When given a sine value, such as \( \sin x = -\frac{1}{2} \), you can find the corresponding cosine using the Pythagorean identity. This identity is a fundamental relationship among sine and cosine, which states that \[\sin^2 x + \cos^2 x = 1\]This equation allows you to determine one trigonometric function when you know the other. To find \( \cos x \), start by substituting the known sine value into the identity: \(-\left(-\frac{1}{2}\right)^2 + \cos^2 x = 1\). Simplify this equation to: \(\frac{1}{4} + \cos^2 x = 1\). Solve for \(\cos^2 x\) by subtracting \(\frac{1}{4}\) from both sides, resulting in:\[\cos^2 x = \frac{3}{4}\]To find \(\cos x\), take the square root of \(\cos^2 x\), leading to two potential solutions: \(\cos x = \pm \frac{\sqrt{3}}{2}\). However, selecting the correct sign requires understanding the specific quadrant of \(x\).

The sign of trigonometric functions depends on the quadrant in which the angle \(x\) is located. The interval \(x \in [\pi, \frac{3\pi}{2}]\) indicates that \(x\) is in the third quadrant.In this quadrant:

• \(\sin x\) is negative
• \(\cos x\) is also negative
• \(\tan x\), the ratio of \(\sin x\) to \(\cos x\), is positive because a negative divided by a negative is positive.

These sign rules guide the correct calculation of \(\cos x\), as described earlier. So, given \(\cos^2 x = \frac{3}{4}\), the negative value \(\cos x = -\frac{\sqrt{3}}{2}\) is chosen. Similarly, using \(\sin x = -\frac{1}{2}\) and \(\cos x = -\frac{\sqrt{3}}{2}\), the tangent can be found as \(\tan x = \frac{1}{\sqrt{3}}\), which simplifies to \(\frac{\sqrt{3}}{3}\). This confirms the positivity of tangent in the third quadrant.

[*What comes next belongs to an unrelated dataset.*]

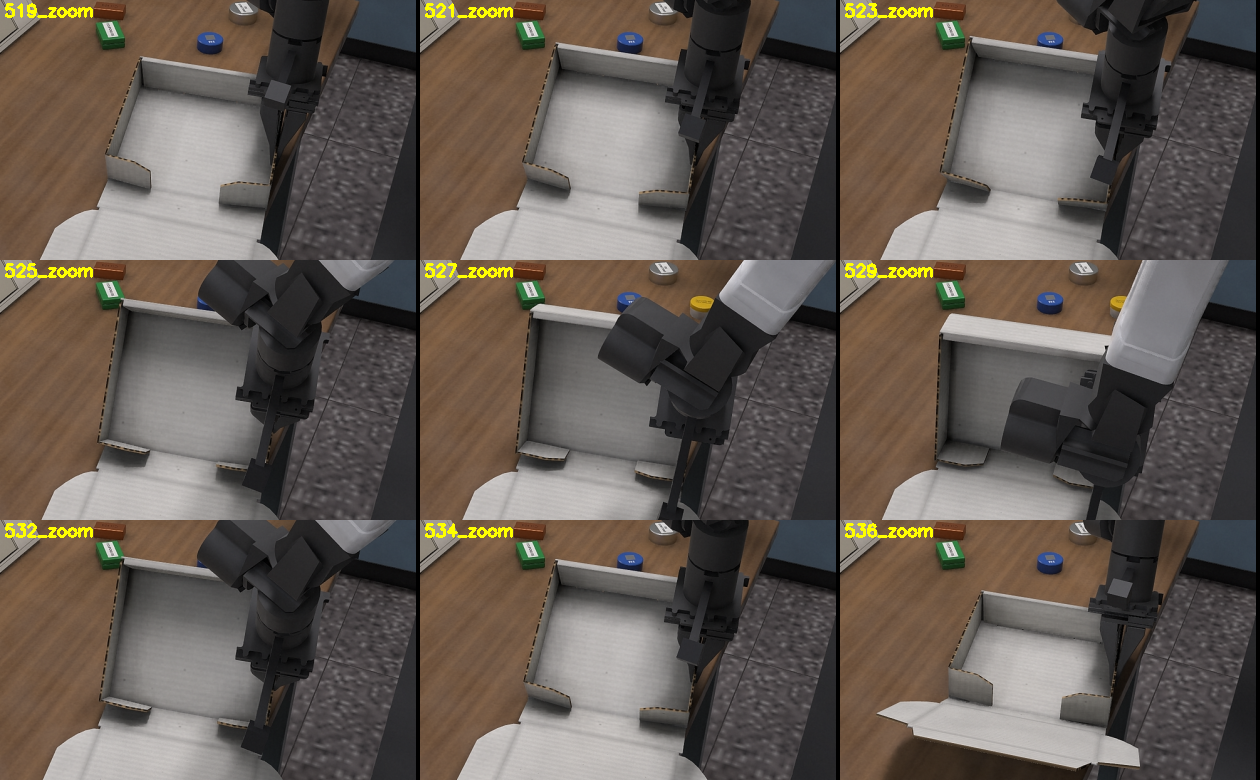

The Pythagorean identity is a crucial tool for solving trigonometric problems, especially when determining unknown trigonometric values from a given one. It builds upon the Pythagorean theorem, linking square measures of sine and cosine to 1, as follows:\[\sin^2 x + \cos^2 x = 1\]When you know one function, like \(\sin x = -\frac{1}{2}\), you can find others by rearranging and substituting into this identity. Squaring \(\sin x\) gives \(\frac{1}{4}\), then setting \(\sin^2 x + \cos^2 x = 1\) implies \(\cos^2 x = 1 - \frac{1}{4} = \frac{3}{4}\). After determining \(\cos^2 x\), take the square root to find \(\cos x\), considering the appropriate sign based on the quadrant. This method exemplifies how fundamental trigonometric identities interconnect and allow for calculating unknown trig functions in various scenarios.